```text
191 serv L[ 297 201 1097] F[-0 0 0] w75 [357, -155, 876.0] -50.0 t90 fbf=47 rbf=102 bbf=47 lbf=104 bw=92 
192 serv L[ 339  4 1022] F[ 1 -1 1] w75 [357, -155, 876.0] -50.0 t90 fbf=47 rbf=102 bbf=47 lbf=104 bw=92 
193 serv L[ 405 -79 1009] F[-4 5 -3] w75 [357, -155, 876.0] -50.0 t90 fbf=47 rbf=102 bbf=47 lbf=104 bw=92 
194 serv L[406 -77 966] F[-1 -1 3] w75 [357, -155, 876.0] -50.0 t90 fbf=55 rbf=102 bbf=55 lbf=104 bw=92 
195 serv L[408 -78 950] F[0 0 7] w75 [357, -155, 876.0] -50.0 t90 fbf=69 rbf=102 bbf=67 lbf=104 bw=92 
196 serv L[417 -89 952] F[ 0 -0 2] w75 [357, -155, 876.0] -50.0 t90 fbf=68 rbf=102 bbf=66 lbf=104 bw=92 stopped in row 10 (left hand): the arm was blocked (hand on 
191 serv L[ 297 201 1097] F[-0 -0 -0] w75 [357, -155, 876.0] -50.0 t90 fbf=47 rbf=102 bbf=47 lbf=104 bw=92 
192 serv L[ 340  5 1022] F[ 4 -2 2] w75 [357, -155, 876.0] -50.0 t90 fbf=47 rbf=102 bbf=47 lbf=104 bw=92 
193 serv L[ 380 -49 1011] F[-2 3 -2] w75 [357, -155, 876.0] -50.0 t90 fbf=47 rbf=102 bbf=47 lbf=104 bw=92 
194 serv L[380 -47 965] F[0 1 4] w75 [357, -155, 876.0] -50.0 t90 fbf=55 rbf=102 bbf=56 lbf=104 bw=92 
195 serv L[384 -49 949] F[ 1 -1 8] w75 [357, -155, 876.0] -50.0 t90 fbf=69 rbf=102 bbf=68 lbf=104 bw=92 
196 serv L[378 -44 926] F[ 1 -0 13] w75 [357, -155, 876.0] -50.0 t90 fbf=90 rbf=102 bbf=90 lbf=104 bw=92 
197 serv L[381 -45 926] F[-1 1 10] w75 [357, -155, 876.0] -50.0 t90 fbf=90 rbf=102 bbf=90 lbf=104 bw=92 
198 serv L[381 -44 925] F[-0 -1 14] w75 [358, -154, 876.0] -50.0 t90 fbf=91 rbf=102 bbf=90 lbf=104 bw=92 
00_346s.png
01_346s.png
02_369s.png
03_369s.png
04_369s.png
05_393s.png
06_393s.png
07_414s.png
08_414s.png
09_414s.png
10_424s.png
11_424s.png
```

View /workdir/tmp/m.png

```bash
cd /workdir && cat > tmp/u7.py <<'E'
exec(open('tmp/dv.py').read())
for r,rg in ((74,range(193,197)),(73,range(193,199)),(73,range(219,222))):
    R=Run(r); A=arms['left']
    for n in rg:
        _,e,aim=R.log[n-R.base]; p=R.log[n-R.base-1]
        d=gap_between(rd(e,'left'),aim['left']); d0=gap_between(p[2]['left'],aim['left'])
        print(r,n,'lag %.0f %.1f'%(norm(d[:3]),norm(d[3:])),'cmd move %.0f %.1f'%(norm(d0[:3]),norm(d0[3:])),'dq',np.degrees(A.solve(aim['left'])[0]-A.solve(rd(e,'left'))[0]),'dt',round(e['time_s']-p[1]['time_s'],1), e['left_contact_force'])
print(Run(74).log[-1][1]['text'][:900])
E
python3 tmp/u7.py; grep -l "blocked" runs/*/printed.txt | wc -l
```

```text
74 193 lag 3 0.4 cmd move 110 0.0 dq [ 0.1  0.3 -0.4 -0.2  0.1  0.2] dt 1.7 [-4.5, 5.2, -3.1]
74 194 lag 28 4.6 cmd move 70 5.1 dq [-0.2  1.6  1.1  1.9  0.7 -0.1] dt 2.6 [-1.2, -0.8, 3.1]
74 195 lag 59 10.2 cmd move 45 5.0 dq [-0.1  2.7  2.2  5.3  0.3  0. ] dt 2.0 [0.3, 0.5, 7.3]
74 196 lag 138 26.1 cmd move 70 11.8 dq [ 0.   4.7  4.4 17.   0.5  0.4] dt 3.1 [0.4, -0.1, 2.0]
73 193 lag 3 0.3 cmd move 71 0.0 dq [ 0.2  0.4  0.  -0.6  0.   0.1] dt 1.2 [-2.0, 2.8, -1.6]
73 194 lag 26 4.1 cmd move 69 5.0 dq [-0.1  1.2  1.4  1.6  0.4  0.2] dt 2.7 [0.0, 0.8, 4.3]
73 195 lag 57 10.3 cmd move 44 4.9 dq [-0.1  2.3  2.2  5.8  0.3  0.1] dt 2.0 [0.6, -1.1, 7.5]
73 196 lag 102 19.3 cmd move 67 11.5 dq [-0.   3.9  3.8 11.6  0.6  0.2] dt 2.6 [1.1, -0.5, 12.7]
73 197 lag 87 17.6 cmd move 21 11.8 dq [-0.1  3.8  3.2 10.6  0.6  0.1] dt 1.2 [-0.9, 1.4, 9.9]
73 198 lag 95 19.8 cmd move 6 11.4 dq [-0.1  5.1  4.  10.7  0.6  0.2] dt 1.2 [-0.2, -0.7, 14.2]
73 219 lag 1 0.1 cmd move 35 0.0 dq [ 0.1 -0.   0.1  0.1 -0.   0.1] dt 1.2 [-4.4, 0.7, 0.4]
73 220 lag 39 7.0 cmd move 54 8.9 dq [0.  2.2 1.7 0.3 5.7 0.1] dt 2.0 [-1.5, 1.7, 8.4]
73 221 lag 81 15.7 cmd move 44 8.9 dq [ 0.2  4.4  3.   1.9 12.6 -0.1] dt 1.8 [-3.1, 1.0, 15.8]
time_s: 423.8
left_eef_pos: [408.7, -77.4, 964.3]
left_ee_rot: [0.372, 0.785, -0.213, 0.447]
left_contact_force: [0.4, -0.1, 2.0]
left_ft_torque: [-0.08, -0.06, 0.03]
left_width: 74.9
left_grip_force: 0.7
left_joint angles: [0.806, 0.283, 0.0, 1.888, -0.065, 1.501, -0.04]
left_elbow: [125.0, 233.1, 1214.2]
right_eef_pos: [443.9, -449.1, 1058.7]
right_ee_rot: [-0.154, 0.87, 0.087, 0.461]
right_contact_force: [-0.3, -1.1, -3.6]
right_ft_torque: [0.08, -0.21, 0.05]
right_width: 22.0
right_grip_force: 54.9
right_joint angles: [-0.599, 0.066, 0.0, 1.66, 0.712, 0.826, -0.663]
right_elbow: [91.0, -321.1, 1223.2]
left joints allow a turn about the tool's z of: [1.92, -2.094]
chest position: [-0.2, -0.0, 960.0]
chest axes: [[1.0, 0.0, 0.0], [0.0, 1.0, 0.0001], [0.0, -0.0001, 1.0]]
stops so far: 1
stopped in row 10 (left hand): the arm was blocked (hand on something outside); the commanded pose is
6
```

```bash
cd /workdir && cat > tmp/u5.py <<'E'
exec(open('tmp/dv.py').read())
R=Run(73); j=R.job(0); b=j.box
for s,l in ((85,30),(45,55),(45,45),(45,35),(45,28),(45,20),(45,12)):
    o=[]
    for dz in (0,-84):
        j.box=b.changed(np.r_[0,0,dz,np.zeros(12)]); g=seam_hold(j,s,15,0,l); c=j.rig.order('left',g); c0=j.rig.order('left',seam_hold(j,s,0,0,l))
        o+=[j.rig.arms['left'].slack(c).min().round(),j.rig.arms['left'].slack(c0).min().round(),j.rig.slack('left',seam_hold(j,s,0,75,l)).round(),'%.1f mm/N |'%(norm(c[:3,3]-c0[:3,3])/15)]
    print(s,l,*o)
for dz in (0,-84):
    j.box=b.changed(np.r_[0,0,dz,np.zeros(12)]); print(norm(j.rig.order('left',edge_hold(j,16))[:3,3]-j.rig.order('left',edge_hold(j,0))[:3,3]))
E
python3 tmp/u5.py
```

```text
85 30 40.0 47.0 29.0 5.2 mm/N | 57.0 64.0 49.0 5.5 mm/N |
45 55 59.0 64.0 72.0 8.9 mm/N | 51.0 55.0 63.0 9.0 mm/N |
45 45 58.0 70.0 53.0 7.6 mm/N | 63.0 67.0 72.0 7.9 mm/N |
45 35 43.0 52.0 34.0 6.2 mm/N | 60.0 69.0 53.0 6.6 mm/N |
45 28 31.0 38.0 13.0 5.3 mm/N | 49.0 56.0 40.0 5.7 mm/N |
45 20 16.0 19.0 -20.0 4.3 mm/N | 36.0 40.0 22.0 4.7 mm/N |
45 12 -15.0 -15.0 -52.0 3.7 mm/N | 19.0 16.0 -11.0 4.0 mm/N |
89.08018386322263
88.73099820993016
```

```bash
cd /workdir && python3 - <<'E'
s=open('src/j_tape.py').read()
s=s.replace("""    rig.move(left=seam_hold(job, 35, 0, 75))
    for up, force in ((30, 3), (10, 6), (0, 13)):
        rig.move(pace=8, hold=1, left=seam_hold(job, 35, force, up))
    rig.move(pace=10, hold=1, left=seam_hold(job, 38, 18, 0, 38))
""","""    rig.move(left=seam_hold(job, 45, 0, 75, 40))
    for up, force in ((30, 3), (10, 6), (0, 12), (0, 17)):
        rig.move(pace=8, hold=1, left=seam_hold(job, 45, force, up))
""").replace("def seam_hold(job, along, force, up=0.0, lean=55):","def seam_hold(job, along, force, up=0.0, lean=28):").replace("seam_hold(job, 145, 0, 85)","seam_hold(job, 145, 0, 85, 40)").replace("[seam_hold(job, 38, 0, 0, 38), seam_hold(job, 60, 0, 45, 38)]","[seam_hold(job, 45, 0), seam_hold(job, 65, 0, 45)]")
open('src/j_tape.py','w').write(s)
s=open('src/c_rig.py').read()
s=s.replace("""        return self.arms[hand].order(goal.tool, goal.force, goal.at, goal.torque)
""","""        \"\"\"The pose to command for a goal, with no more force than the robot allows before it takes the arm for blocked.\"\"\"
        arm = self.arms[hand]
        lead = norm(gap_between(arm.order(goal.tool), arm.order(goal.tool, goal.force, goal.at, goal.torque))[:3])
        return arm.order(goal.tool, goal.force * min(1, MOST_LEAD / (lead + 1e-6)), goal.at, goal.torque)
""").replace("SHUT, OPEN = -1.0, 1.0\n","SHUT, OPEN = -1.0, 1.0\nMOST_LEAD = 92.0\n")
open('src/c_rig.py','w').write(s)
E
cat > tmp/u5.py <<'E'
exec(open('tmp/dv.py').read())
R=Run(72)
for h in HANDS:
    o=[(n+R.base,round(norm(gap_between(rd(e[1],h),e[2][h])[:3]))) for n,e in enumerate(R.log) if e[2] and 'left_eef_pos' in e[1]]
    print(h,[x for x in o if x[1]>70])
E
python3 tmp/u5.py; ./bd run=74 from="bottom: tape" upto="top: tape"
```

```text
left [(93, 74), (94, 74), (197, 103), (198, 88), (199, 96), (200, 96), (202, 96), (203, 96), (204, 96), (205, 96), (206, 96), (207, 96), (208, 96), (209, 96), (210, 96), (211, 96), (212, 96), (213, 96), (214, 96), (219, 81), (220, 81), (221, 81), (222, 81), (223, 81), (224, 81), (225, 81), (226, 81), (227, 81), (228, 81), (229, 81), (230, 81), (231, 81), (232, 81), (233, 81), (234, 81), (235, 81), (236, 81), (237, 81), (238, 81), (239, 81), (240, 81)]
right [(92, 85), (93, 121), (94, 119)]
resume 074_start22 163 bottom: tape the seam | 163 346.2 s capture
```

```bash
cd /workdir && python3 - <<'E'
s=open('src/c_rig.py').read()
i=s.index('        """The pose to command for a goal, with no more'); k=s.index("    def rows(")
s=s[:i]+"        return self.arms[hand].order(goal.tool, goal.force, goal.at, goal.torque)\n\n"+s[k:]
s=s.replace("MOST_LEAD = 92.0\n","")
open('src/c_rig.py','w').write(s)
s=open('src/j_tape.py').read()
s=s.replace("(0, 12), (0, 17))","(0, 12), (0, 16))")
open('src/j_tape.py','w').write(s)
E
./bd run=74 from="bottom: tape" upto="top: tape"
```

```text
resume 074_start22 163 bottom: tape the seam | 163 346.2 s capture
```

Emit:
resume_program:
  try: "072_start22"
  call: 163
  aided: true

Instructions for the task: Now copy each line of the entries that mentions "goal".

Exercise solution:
s=s.replace("""        return self.arms[hand].order(goal.tool, goal.force, goal.at, goal.torque)
""","""        \"\"\"The pose to command for a goal, with no more force than the robot allows before it takes the arm for blocked.\"\"\"
        lead = norm(gap_between(arm.order(goal.tool), arm.order(goal.tool, goal.force, goal.at, goal.torque))[:3])
        return arm.order(goal.tool, goal.force * min(1, MOST_LEAD / (lead + 1e-6)), goal.at, goal.torque)
i=s.index('        """The pose to command for a goal, with no more'); k=s.index("    def rows(")
s=s[:i]+"        return self.arms[hand].order(goal.tool, goal.force, goal.at, goal.torque)\n\n"+s[k:]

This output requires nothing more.